2. I have thought about this for a long time, and now I am deciding for sure and declaring: I will no longer accept invitations to give prayers at government meetings. Not if it’s my friend in office, not if it’s the president of the United States. I just can’t, not consistent with what I’ve written here.
 
I will participate as a citizen and share my motivations when they are religious. I will identify as a leader, freely exercising my right to speak and teach and testify at hearing about what my faith says relating to public matters. I’ll participate in public and governmental things that are about religious diversity or cultural diversity. But no more benedictions and opening prayers, no more invoking the divine in an official capacity before a government body meets. My fellow citizens who are not religious or not religious in a style parallel to mine deserve their forums to respect them.
 
Yes, I realize no one ever thinks that my prayer means the state is endorsing Judaism. But when I say a prayer, I’m as much a ”clergy person” or a “religious representative” as a Jew specifically, and it’s all about a role for religion in government overall that I cannot endorse. So I have to follow my principle and set an example. If that means ceding the “pulpit” only to those who don’t have that principle – well overall they already have taken it.
 
The words of a proud American patriot.


One response to “The Latest Religion and Schools Supreme Court Decision (and No More Government Benedictions for Me)”
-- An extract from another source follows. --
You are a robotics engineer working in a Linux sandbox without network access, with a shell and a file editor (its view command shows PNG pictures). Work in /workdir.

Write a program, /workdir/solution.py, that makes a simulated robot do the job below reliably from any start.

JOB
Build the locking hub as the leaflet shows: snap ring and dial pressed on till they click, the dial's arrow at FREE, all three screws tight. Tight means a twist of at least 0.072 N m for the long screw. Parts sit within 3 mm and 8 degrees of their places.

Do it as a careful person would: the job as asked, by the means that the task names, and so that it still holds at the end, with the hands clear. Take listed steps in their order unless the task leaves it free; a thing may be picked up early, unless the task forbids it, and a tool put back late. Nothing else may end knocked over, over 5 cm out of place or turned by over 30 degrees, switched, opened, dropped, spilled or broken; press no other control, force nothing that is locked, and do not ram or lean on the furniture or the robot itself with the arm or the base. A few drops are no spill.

  1. Mary Ann Oppenheimer Avatar
    Mary Ann Oppenheimer

    Rabbi Jon,
    As always I respect your thinking about all of this. I admit I am of two minds about your announcement. When we were in Dayton I worked for a civil rights organization that spent a good deal of energy helping clergy of all faiths understand that benedictions and invocations should not invoke any specific “G-d.” Not an easy task. You are right, that when you perform a benediction in a government setting, no one is thinking that the government endorses Judaism. My concern is that if you – and other Rabbis – stop performing these rites from time to time, we will be turning it all over to the Christian majority (Imams are asked even less frequently than Rabbis), making all minority groups less relevant and less visible.